【補足】5-1 免疫抑制薬

 
まず、初めに免疫系の復習から。
「疫」を「免れる」(まぬがれる)と書くように、外界の異物から、自己を守るための反応が、免疫反応である。
侵入した異物は、貪食され、その情報が、ヘルパーT細胞に伝えられる。ヘルパーT細胞は、更に免疫系を活性化して、細胞免疫や液性免疫の働きで防御される。
免疫系の活性化で、重要な役割を果たすのが「サイトカイン」である。
サイトカインは、主に免疫系の細胞から分泌される低分子のタンパク質であり、細胞間の情報伝達の役割を担っている。

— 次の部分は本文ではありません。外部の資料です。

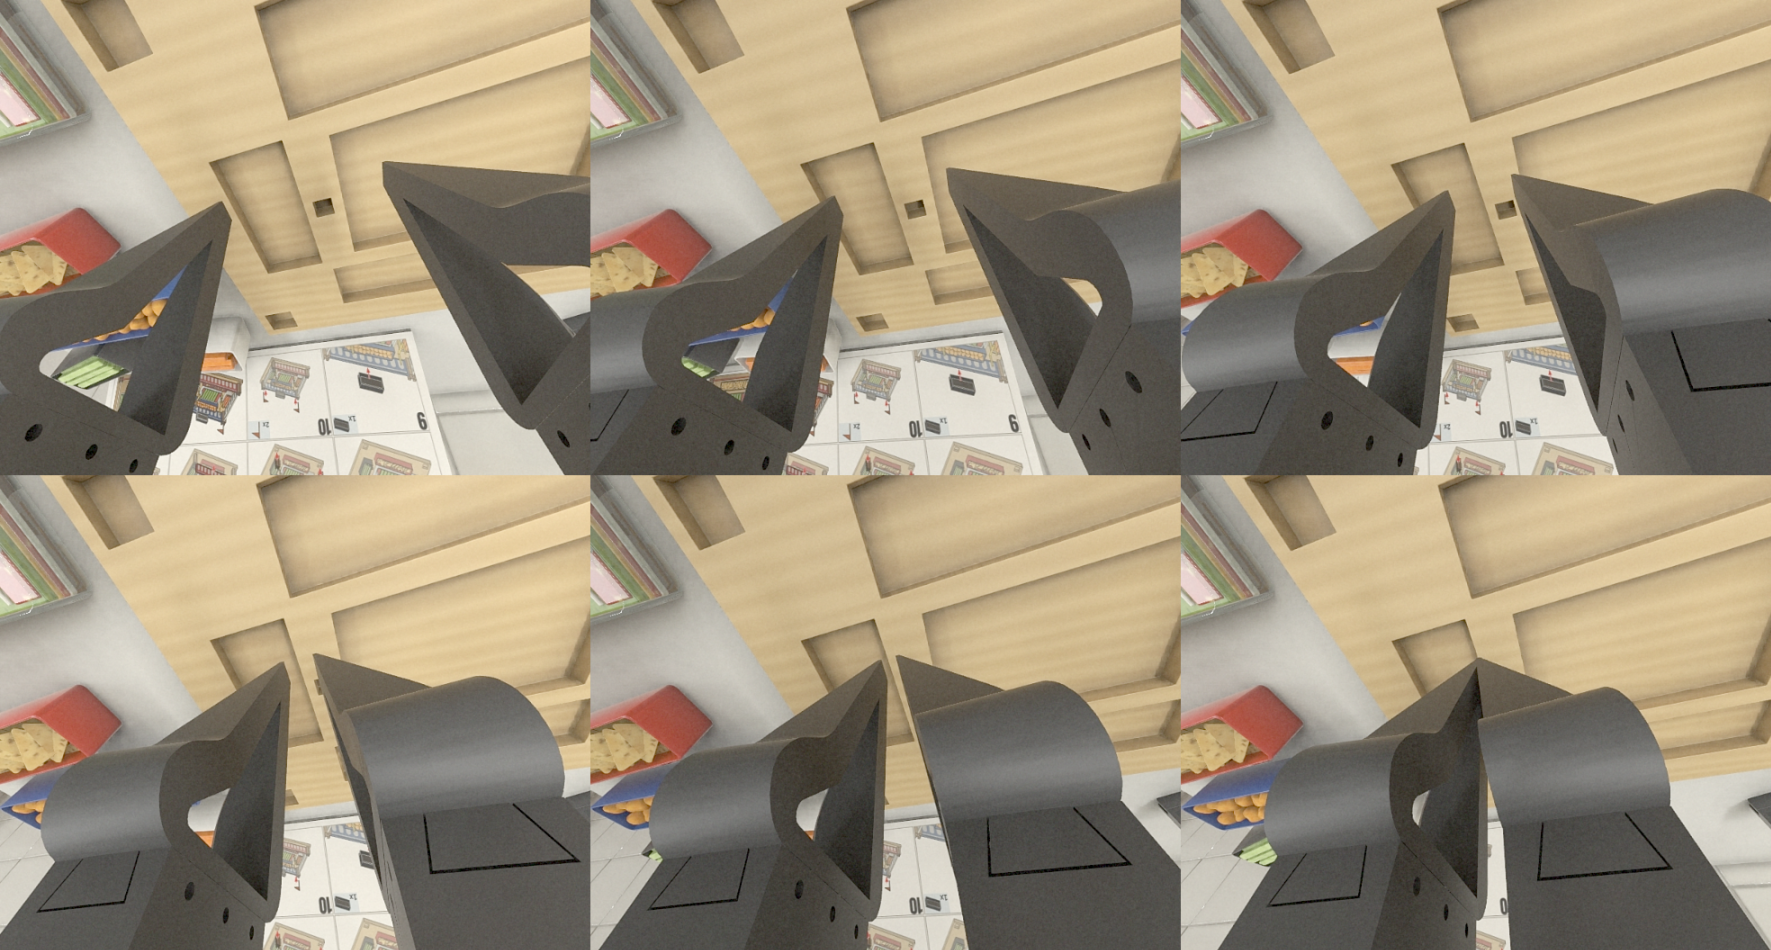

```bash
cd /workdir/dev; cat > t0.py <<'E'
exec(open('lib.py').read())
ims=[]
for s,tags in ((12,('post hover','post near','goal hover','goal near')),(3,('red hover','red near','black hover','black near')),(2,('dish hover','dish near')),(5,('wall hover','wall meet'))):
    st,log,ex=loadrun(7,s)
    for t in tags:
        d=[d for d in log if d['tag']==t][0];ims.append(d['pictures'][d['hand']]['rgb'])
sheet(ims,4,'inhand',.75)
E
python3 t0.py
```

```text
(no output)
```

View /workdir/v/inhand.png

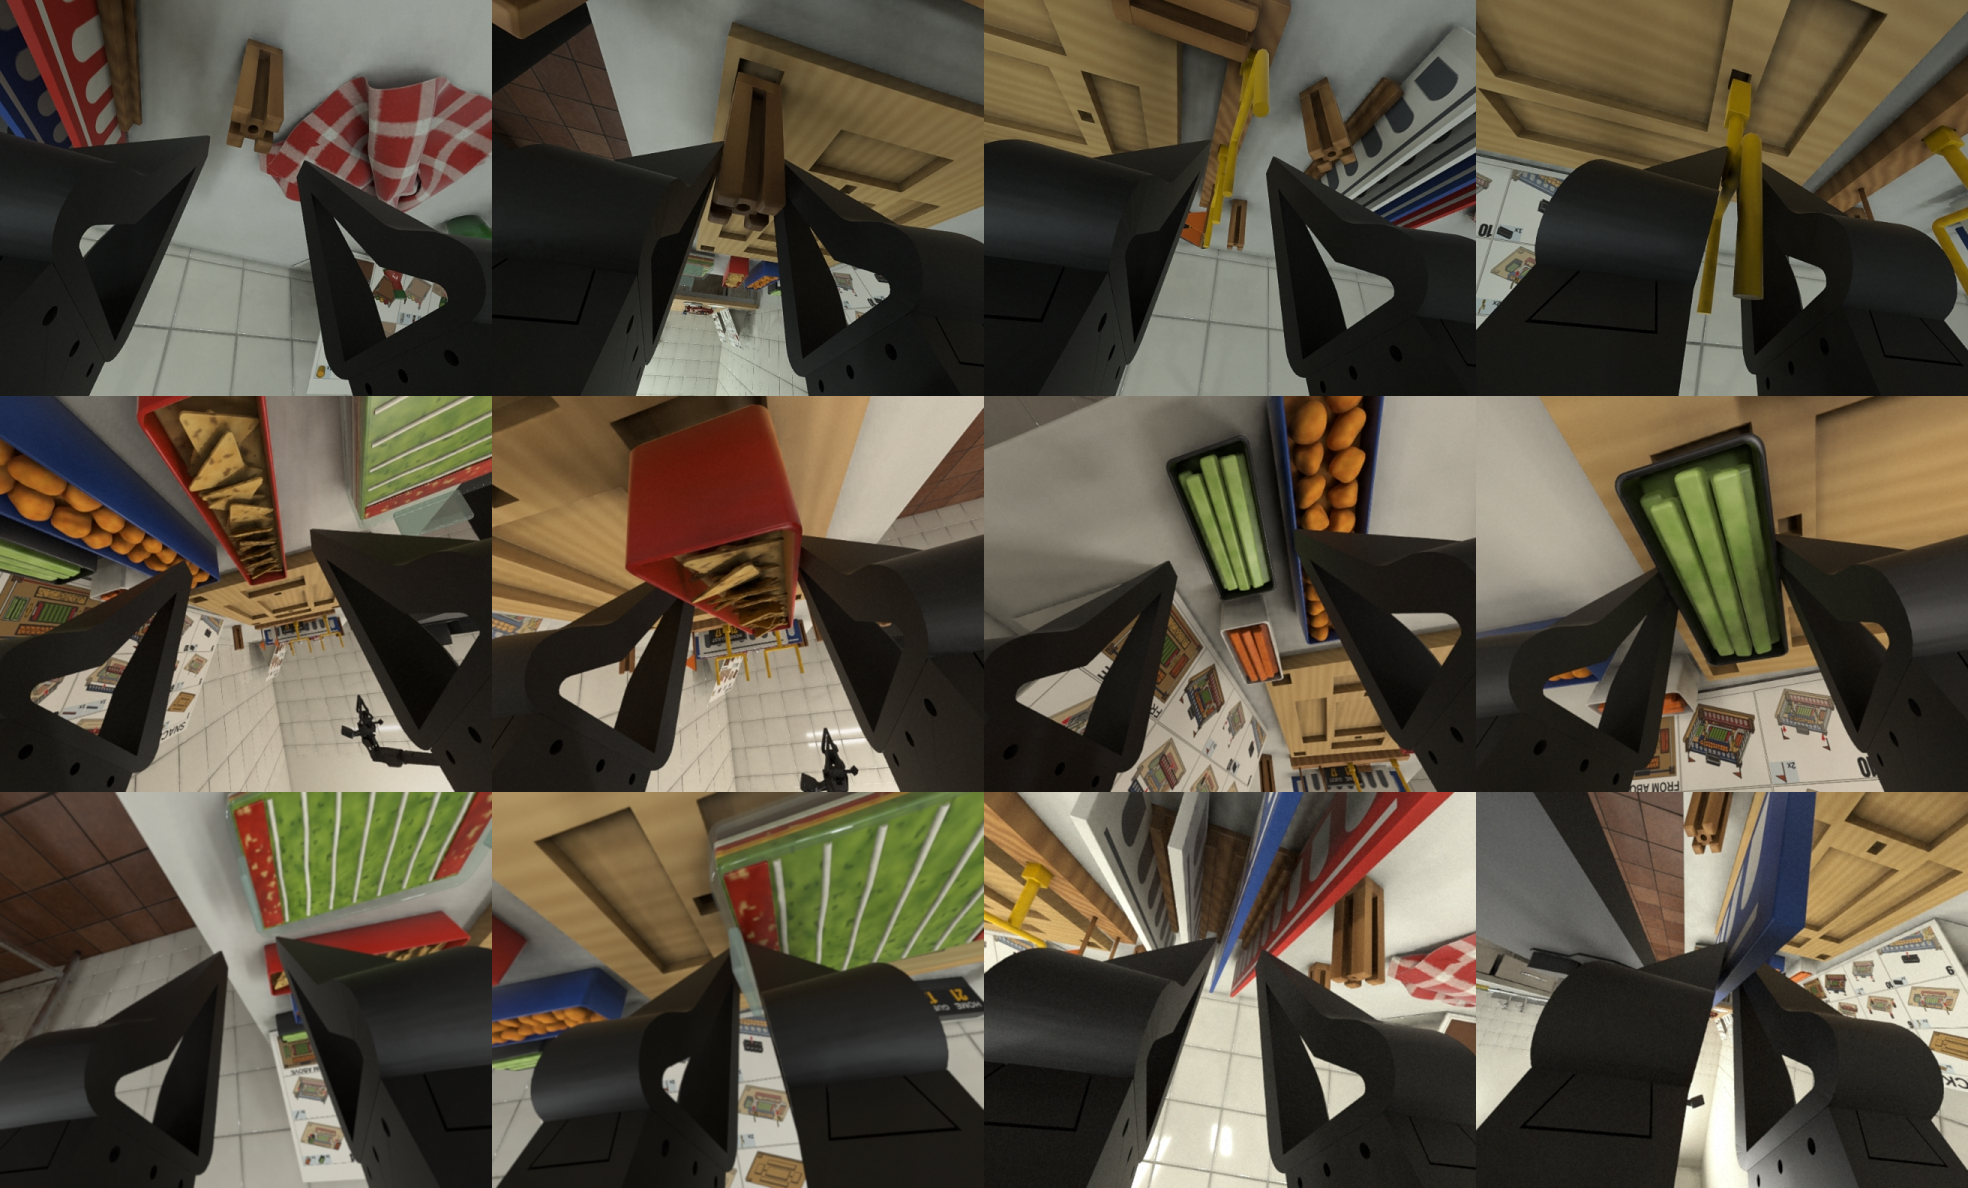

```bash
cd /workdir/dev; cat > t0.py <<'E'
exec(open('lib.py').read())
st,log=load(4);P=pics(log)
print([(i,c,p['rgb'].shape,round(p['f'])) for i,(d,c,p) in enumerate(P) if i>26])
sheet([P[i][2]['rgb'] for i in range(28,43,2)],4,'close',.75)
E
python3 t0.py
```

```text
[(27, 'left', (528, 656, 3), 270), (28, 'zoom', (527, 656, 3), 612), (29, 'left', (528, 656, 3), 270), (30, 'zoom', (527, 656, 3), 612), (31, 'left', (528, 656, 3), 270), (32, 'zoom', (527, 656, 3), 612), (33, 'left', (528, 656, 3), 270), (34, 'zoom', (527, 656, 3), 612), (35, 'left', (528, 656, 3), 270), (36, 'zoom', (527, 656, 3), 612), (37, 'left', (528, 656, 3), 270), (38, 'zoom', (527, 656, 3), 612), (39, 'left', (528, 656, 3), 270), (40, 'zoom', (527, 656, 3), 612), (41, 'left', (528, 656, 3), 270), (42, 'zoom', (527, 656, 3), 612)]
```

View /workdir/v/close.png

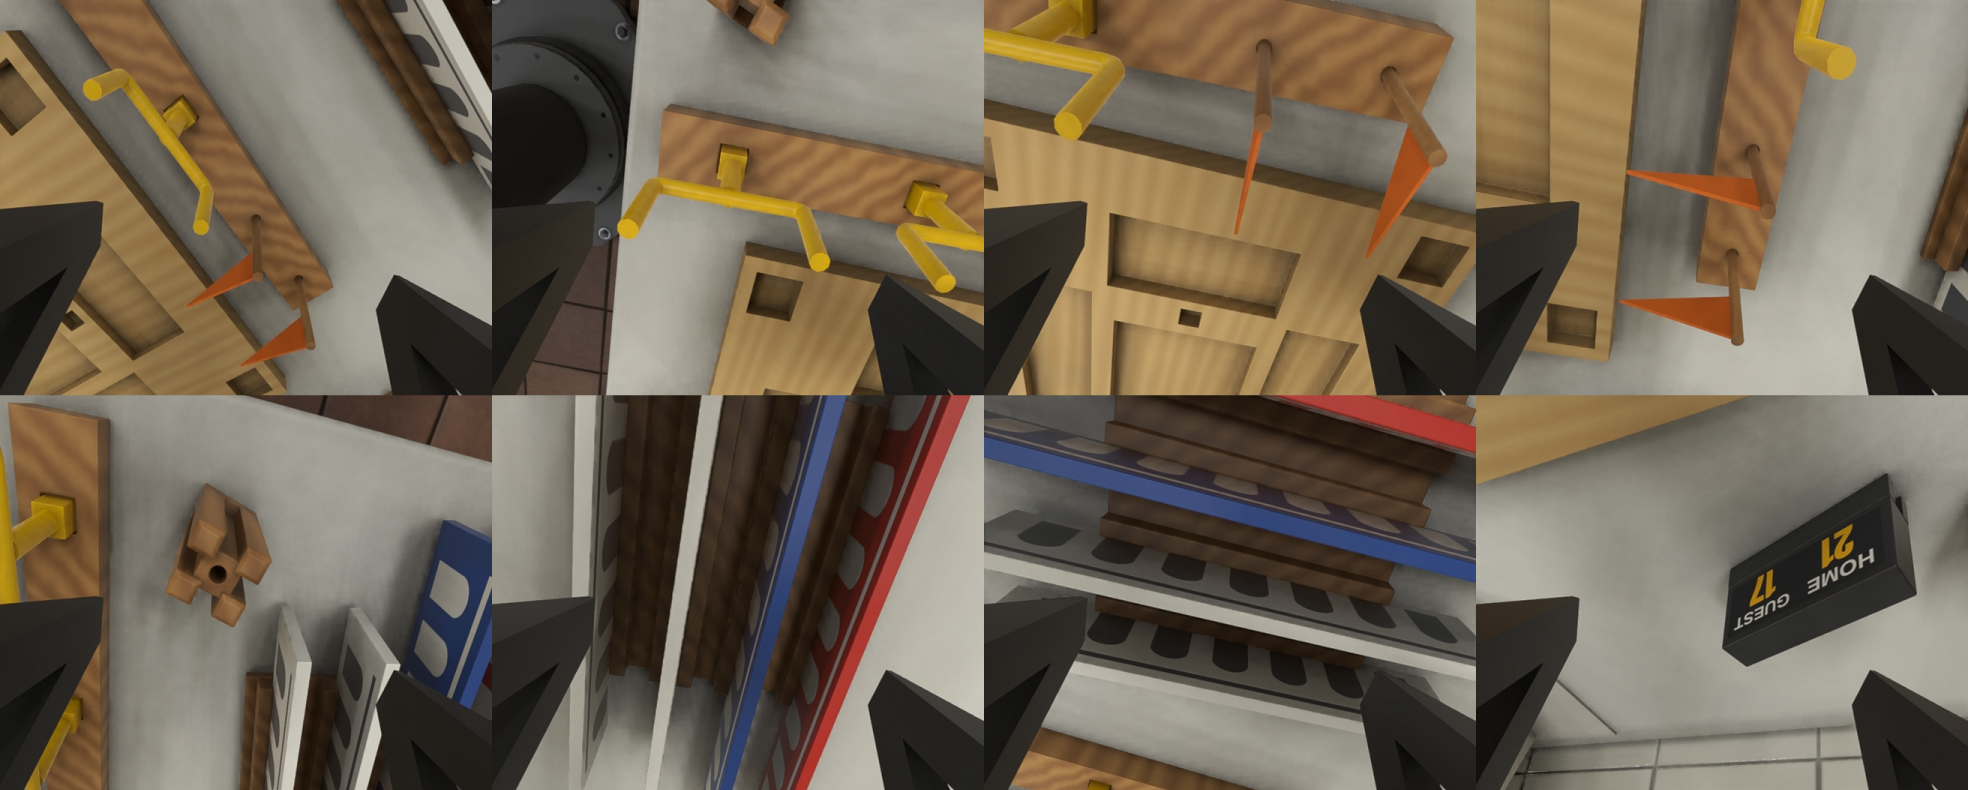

(参考)細胞の情報伝達に関与する物質 ・神経伝達物質:神経細胞のシナプス間での刺激伝達に関与している〔きわめて近いところで伝達〕 ・サイトカイン:免疫細胞が周囲にサイトカインを放出して、周りの細胞に影響を及ぼす〔近いところで伝達〕 ・ホルモン:ホルモンが血流で運ばれて、目的の臓器等で効果を発揮する〔遠いところにも伝達できる〕
①異物が侵入すると、自然免疫が迅速に対応する。異物を貪食し、その情報を司令塔であるヘルパーT細胞に伝える。
②ヘルパーT細胞は、サイトカインを放出し、免疫細胞を活性化させる。
活性化される免疫反応は、二つに大別できる。
③細胞障害性T細胞などが、直接、異常な細胞を攻撃する細胞性免疫
④B 細胞は形質細胞に変換し、抗体を産生する。
⑤抗体が異物を攻撃する液性免疫
免疫反応は、異物から自己を守るために必要な反応ではあるが、過剰な免疫反応は、さまざまな症状や疾患を引き起こす。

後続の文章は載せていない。